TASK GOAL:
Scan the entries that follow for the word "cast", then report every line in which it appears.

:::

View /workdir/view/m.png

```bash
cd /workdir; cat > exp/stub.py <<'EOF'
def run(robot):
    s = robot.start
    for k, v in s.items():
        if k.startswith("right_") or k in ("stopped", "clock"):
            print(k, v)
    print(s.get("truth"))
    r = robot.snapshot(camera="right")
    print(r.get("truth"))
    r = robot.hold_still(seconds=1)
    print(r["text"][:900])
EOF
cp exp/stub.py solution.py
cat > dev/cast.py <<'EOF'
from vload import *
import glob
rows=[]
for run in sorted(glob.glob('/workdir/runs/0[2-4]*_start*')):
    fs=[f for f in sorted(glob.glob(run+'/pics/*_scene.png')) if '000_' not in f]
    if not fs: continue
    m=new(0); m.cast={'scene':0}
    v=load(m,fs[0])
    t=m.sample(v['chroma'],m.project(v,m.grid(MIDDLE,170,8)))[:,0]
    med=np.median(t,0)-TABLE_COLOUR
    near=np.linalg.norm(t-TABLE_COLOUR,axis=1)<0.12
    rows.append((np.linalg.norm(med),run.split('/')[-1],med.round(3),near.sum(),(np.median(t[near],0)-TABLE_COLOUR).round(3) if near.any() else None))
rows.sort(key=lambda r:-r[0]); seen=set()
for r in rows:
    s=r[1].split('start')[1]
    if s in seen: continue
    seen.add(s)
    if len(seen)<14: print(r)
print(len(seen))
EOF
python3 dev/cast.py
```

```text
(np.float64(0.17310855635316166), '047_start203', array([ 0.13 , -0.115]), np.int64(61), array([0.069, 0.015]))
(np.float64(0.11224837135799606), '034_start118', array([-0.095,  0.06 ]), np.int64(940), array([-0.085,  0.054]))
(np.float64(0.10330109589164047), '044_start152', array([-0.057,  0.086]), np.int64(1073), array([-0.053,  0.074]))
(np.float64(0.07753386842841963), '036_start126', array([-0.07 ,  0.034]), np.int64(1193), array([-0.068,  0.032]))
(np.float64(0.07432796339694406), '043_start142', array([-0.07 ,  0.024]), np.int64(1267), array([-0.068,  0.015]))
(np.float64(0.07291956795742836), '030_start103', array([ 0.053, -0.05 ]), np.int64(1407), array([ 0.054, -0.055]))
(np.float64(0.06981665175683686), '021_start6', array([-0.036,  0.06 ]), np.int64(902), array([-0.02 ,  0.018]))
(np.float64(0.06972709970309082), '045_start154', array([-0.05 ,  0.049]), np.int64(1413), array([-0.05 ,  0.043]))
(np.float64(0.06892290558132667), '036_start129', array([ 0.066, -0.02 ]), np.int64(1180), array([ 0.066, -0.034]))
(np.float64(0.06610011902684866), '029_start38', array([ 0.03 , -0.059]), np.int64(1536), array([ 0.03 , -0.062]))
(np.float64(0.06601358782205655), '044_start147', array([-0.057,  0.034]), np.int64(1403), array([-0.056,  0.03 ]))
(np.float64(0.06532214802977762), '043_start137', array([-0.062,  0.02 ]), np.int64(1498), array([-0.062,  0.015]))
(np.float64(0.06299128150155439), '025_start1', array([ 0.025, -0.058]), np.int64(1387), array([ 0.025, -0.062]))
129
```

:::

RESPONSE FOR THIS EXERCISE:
cat > dev/cast.py <<'EOF'
    m=new(0); m.cast={'scene':0}
python3 dev/cast.py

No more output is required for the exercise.